Il était toujours armé d’une caméra Super 8, et passait sa vie à nous photographier. J’ai encore en tête le souvenir de films en noir et blanc où l’on voit ma mère s’agaçer et froncer le sourcil en s’exclamant: “Encore ?!”. J’ai grandi sous l’objectif de mon père. Mais ses clichés étaient familiaux: anniversaires, repas de famille, promenades au parc. Aujourd’hui j’imagine qu’il se constituait ainsi un stock de souvenirs, qu’il gardait précieusement pour les heures où il serait seul à Séville, sans nous, et ainsi pouvoir se convaincre qu’il avait bien une famille.  

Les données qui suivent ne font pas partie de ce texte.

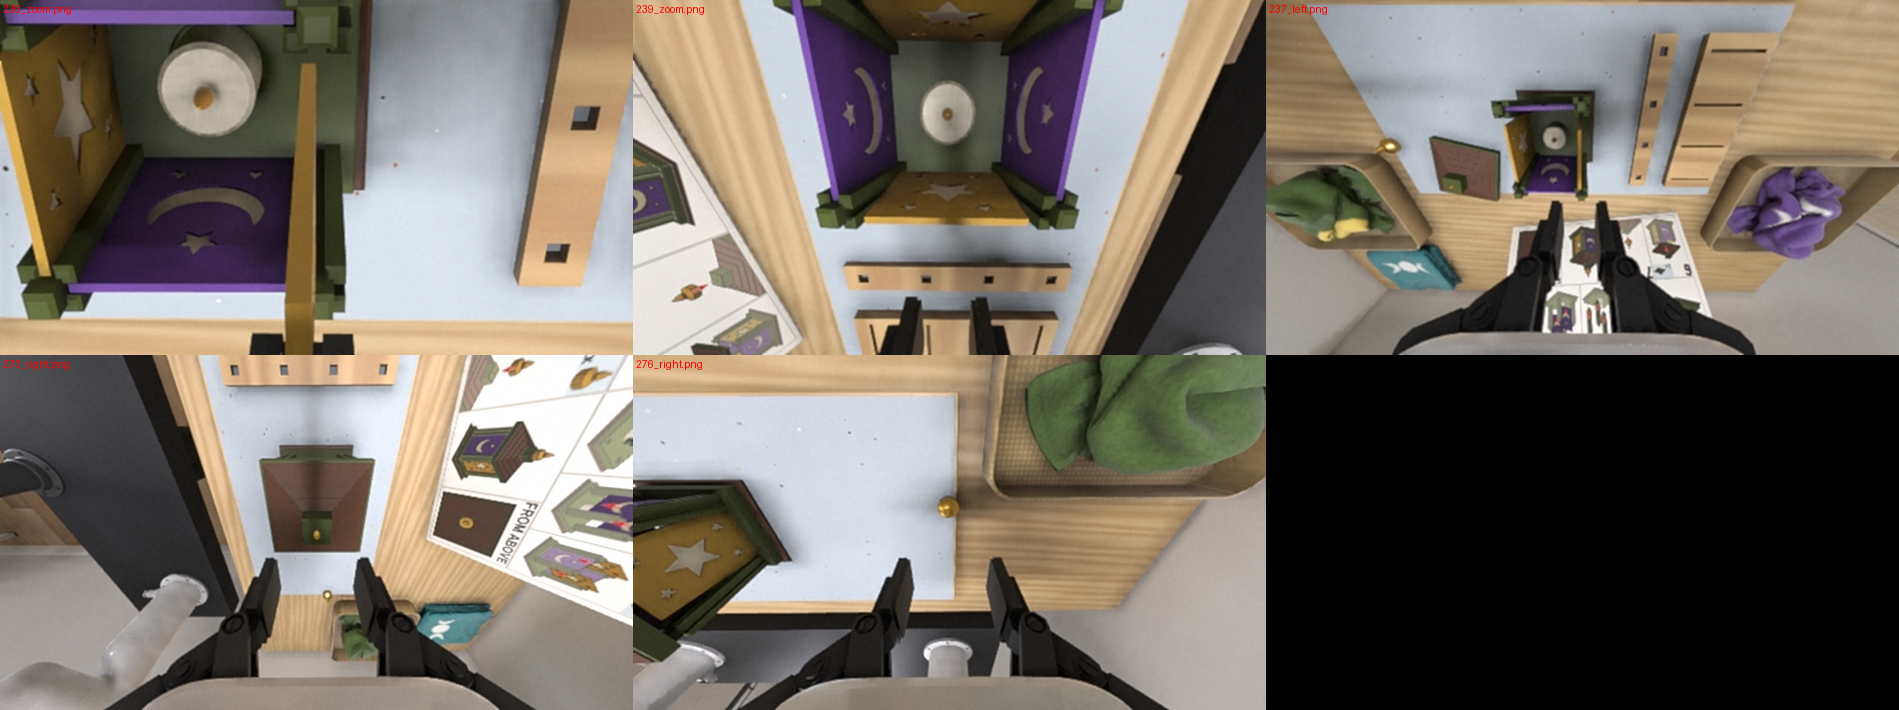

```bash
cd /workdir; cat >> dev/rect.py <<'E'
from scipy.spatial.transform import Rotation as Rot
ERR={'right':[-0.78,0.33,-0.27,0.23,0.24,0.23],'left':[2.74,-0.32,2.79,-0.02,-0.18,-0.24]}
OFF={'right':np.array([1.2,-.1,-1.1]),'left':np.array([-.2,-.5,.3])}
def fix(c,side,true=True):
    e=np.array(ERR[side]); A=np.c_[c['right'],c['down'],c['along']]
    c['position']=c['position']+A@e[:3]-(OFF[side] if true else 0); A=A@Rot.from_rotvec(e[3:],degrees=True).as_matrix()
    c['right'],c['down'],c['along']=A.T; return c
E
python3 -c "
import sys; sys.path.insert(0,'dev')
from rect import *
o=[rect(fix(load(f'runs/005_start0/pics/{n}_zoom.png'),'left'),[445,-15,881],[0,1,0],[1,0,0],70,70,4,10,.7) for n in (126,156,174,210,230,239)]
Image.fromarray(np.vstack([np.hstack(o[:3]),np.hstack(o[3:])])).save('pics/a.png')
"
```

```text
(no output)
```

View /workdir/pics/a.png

J’ai grandi en Galice et j’y ai mené une existence assez solitaire, où j’avais beaucoup de temps pour méditer. A 16 ans, nous nous sommes finalement tous installés avec mon père près de Séville. Vigo était une ville petite, mais vivante: avec ses bus, le brouhaha des discothèques et soudain je me retrouvais dans un petit village, Tomares. Quand j’ouvrais la fenêtre de ma chambre… je voyais des vaches et des oliviers ! 

(AFP / Cristina Quicler)

Le changement était radical, mais m’a fait le plus grand bien d’un point de vue émotionnel. En Galice, j’étais tournée vers l’intérieur, tandis que l’Andalousie me donnait l’énergie d’extérioriser ce que j’avais en moi. J’ai ensuite fait des études d’image et de son. J’aimais le cinéma, choisir des plans, créer des scènes… En fin de compte c’était comme peindre, colorier. Mais mon passage par la télévision m’a déçue. Mon compagnon à l'époque, Marcelo del Pozo, photographe chez Reuters, m’a inspirée. J’ai commencé à le suivre sur certaines couvertures, et puis j’ai décroché un travail de photographe dans un quotidien local.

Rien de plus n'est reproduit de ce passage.